Figure 5. Staining of human melanoma tissue microarray samples with anti-ID4.

Figure 6. Knockdown of ID4 or SOX2 inhibit MB formation.

(A) Diagram of experimental design. (B) Effectiveness of siRNAs in knockdown of ID4, SOX2 and NOTCH1 in hESC media. Western blots were carried out using LIN28 siRNA as a negative control. (C) The 1205Lu cells were treated with the indicated siRNAs, followed by challenge with hESC medium. MB formation was monitored. (D) The1205Lu cells were treated with individual ID4 siRNA, followed by challenge with hESC medium. Cell morphology was monitored after 7 days of culture in hESC media. (E) Western blots were carried out to analyze the effectiveness of individual ID4 siRNA. Lanes: mix, a mix of three siRNAs targeting ID4; con, untreated; 1,2,3, independent siRNAs targeting ID4.

Figure 7. Analysis of defects in MB formation.

(A) Diagram of experimental design. Nuclear DsRed-labeled 1205Lu cells were treated with siRNAs, mixed with untreated GFP-labeled 1205Lu cells, and plated under hESC conditions. (B) Imaging of MB formation. Merged image shows readout of red-green mixed (yellow dashed circle) versus green-only (green dashed circle) MBs. In the phase contrast image, the MBs corresponding to the merged images are indicated (white dashed circle). Right, FACS analysis was used to independently monitor cell growth or survival of green and red cells in hESC medium.

Figure 8. Knockdown of ID4 promotes differentiation of 1205Lu cells.

(A) Diagram of experimental design. (B) Representative images showing differentiation phenotype of 1205Lu cells after ID4 siRNA knockdown, hESC media challenge (five days), and switching to 254 medium (96 hours). (C) Western blot testing of ID4 knockdown using shRNAs delivered by lentivectors. (D) Representative images showing differentiation phenotype of 1205Lu cells after ID4 shRNA knockdown and hESC media challenge. (E) Representative images showing differentiation phenotype after ID4 shRNA delivery to 1205Lu cultures without exposure to hESC medium. Phenotype was enhanced after 96 hours in 254 medium.

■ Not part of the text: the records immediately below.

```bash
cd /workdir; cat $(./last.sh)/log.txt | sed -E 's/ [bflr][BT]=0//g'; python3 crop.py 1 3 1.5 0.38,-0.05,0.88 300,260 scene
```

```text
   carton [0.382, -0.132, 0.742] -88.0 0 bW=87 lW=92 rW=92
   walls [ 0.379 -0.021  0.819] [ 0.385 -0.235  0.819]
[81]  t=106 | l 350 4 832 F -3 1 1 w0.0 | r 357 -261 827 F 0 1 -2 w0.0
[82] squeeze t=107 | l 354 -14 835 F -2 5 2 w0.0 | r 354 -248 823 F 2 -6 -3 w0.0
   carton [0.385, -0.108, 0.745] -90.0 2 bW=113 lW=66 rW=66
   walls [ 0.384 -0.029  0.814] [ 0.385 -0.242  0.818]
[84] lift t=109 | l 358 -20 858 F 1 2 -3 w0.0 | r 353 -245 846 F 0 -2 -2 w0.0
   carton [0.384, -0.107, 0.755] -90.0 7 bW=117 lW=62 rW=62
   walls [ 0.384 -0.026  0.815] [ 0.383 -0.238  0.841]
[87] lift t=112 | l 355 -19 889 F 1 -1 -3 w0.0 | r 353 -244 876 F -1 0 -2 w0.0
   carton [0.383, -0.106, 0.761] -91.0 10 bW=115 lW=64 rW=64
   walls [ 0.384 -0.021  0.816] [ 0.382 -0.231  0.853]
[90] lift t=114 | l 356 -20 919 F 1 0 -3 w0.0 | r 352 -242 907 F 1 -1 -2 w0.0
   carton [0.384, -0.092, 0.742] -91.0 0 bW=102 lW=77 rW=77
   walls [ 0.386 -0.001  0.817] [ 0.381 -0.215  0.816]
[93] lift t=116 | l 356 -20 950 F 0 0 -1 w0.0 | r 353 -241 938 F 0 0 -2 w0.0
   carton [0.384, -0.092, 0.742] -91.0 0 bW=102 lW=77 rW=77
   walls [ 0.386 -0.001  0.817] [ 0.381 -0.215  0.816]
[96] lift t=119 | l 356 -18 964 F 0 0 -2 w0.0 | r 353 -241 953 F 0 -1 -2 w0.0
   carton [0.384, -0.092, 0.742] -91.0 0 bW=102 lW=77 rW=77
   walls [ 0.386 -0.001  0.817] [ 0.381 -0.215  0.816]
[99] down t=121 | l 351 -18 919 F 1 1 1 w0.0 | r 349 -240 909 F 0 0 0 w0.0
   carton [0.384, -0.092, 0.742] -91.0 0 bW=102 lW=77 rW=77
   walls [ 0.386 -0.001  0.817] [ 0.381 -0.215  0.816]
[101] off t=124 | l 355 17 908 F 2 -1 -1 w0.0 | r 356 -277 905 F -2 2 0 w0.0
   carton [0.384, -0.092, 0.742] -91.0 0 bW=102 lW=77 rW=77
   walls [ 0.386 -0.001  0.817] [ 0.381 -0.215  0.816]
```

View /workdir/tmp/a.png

Figure 9. Representative images showing differentiation phenotype of 1205Lu cells after ID4 shRNA delivery, followed by growth in 254 medium for 96 hours.

Figure 10. Model for role of ID4 as a differentiation guardian.

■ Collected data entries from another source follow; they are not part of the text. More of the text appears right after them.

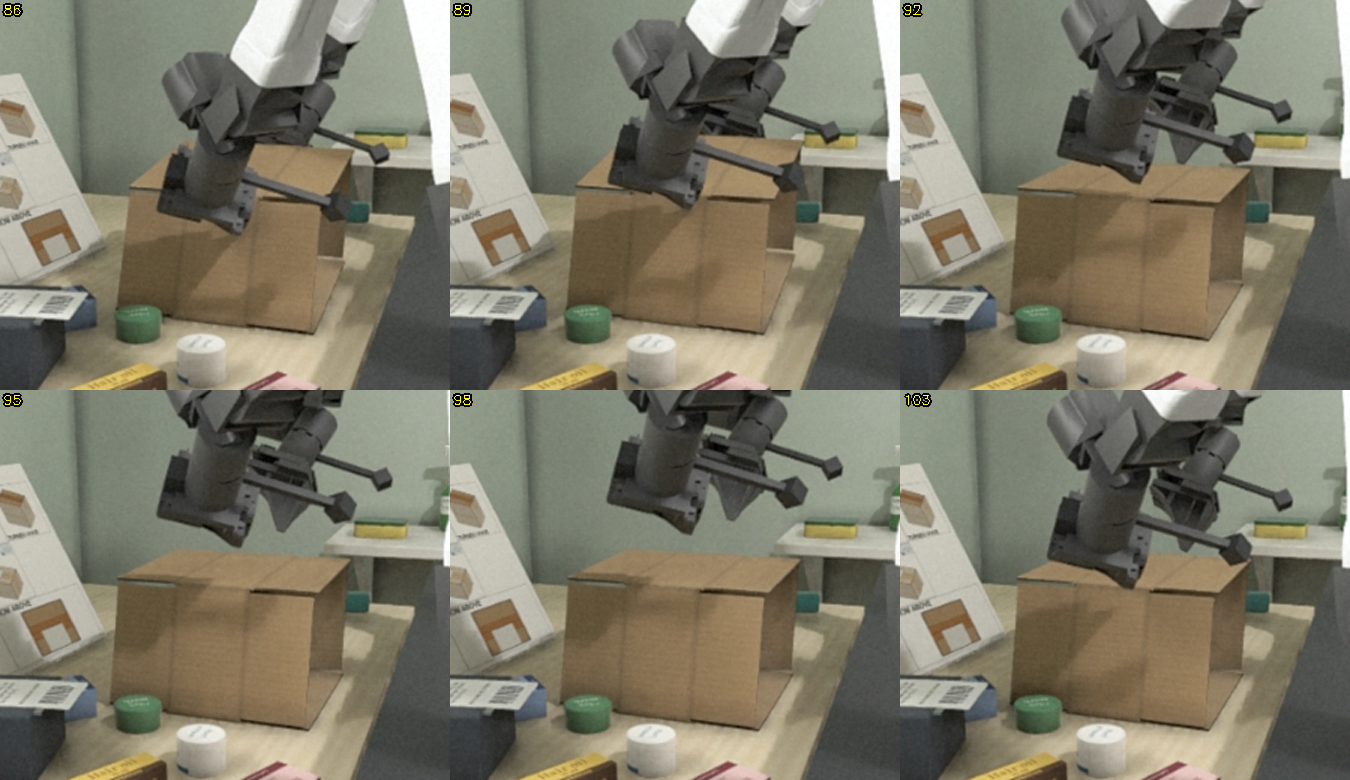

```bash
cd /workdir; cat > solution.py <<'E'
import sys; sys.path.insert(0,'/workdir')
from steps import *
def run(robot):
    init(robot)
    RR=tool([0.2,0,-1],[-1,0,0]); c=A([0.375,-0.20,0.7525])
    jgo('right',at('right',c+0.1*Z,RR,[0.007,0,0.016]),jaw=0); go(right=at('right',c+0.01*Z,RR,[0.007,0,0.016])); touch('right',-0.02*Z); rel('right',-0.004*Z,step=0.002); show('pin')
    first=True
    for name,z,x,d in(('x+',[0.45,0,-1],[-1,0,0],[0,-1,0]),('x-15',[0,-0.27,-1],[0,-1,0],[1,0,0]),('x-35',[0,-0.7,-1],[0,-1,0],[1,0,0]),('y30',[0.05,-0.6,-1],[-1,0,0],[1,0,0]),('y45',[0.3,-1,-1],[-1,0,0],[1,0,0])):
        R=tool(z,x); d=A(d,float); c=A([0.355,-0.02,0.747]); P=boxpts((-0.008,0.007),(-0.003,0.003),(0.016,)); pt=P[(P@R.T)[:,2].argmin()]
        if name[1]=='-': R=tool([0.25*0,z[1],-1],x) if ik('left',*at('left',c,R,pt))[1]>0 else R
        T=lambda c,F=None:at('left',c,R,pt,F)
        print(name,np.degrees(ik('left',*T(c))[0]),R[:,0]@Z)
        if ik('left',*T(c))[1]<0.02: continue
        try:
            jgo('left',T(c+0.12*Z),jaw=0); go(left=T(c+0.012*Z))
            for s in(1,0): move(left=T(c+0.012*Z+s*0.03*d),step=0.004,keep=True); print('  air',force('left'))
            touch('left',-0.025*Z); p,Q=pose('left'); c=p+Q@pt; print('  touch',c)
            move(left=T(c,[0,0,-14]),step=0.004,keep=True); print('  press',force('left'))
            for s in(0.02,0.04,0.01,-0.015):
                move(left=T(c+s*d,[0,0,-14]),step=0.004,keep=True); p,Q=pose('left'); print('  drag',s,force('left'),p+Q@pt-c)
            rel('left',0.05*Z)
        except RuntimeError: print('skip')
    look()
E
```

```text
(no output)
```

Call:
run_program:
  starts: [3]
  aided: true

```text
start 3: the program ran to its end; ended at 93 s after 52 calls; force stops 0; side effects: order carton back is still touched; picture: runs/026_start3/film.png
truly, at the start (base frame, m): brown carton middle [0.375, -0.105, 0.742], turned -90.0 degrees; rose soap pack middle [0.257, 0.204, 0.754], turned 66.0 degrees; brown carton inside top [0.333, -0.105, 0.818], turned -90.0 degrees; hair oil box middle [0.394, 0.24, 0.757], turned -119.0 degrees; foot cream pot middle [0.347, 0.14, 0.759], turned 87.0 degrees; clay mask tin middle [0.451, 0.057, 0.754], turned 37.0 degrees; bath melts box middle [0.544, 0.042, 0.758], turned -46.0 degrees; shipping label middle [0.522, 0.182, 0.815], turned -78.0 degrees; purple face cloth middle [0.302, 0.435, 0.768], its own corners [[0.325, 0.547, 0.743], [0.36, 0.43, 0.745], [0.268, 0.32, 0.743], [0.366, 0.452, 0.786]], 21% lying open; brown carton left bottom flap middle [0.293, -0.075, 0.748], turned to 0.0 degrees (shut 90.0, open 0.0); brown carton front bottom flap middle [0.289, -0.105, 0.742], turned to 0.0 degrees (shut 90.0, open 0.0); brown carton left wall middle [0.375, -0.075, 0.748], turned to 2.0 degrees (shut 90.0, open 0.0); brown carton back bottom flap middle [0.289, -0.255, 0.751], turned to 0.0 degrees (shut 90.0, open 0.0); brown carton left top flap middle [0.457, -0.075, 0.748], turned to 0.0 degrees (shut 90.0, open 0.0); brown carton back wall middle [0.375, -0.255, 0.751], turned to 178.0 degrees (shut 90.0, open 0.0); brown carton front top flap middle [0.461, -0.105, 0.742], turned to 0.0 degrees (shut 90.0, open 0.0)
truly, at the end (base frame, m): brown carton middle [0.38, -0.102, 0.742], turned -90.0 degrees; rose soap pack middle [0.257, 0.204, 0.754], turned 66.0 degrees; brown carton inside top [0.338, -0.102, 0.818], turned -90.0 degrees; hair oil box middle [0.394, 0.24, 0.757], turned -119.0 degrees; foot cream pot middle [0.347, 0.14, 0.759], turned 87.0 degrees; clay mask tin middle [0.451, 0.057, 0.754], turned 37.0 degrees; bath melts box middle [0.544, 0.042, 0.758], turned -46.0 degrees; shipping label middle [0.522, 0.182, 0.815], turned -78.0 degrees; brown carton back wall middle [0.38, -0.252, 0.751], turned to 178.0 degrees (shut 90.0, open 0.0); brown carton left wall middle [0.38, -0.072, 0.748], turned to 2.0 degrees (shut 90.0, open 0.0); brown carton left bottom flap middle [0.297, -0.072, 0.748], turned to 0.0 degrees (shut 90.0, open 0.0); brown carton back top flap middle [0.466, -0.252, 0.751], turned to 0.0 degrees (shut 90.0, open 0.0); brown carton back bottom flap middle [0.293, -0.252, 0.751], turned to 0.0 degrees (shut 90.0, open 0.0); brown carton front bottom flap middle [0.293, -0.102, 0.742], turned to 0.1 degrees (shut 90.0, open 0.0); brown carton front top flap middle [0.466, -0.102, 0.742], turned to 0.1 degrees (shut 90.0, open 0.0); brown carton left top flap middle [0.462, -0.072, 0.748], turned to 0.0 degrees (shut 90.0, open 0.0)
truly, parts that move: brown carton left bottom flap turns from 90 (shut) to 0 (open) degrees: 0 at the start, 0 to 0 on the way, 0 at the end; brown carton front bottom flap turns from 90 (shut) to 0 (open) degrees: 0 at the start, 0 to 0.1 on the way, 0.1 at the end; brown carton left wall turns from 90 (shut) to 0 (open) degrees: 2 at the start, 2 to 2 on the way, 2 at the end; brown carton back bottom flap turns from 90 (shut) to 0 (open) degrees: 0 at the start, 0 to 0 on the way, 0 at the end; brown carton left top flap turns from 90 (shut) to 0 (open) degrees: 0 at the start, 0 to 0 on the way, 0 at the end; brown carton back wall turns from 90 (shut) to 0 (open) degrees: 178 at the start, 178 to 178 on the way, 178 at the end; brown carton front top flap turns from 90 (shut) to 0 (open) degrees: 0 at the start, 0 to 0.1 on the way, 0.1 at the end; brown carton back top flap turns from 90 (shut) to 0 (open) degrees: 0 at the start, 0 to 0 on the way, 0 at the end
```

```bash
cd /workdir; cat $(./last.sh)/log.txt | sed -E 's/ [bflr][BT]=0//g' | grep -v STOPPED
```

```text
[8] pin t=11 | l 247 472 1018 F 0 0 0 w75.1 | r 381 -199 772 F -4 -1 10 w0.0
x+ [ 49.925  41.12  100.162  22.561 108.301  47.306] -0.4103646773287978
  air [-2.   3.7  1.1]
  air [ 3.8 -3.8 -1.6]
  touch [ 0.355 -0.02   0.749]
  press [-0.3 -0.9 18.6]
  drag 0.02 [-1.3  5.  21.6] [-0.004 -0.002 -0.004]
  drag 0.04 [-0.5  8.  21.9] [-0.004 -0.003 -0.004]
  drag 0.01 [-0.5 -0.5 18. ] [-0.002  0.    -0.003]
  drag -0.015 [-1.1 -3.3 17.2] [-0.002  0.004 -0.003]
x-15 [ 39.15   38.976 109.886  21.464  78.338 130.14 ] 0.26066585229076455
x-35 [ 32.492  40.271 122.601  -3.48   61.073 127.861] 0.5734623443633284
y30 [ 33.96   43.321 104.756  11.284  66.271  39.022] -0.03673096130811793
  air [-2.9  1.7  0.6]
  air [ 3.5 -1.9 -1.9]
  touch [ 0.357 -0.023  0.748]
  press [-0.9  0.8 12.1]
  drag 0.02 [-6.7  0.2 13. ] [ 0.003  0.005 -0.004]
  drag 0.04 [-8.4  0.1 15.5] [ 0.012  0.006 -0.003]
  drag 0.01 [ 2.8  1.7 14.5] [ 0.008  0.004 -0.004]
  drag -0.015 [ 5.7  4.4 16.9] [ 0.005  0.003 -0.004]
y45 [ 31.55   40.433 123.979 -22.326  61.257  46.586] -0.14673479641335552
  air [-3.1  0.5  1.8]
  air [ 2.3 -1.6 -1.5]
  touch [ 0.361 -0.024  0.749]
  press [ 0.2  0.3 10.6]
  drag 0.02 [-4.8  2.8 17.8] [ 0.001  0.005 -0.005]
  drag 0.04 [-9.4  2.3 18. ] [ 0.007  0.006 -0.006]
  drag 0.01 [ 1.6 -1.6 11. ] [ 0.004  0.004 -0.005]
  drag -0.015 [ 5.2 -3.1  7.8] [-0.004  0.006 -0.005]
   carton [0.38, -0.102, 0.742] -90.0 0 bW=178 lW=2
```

Model proposes that melanoma cells can undergo phenotype-switching to acquire stem-like cell features. Growth in hESC media can synchronize this behavior. The proposed role of ID4 as part of the stem cell-like transcriptional signature is to act as a “differentiation guardian” to prevent progression of cancer cells to a more normal differentiated state.